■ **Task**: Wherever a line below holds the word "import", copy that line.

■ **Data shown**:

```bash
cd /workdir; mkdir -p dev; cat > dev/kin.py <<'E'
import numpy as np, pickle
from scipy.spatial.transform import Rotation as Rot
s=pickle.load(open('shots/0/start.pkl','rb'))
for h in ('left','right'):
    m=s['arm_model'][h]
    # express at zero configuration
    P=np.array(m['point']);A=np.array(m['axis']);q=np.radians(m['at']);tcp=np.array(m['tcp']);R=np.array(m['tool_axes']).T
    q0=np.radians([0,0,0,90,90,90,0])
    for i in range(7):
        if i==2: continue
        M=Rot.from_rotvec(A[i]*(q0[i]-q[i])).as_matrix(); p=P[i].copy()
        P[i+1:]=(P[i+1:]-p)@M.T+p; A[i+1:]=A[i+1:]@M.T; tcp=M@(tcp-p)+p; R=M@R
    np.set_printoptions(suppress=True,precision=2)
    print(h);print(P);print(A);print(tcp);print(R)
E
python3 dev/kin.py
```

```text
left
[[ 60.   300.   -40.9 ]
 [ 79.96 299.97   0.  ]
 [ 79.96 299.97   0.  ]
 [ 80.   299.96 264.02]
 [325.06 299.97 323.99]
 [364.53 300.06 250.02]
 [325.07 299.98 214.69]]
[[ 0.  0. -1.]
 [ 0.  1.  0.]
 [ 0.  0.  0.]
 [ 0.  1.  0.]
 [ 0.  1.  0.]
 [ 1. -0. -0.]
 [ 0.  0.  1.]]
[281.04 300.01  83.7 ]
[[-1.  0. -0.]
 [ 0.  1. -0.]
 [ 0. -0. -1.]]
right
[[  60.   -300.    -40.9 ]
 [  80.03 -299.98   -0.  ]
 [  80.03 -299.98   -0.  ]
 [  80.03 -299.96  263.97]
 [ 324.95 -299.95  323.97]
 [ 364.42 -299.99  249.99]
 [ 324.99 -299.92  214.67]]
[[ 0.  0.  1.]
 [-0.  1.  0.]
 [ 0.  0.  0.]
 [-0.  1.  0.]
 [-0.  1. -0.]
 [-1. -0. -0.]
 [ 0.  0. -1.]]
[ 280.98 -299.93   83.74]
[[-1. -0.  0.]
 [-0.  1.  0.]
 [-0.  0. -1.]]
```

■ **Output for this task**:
import numpy as np, pickle
from scipy.spatial.transform import Rotation as Rot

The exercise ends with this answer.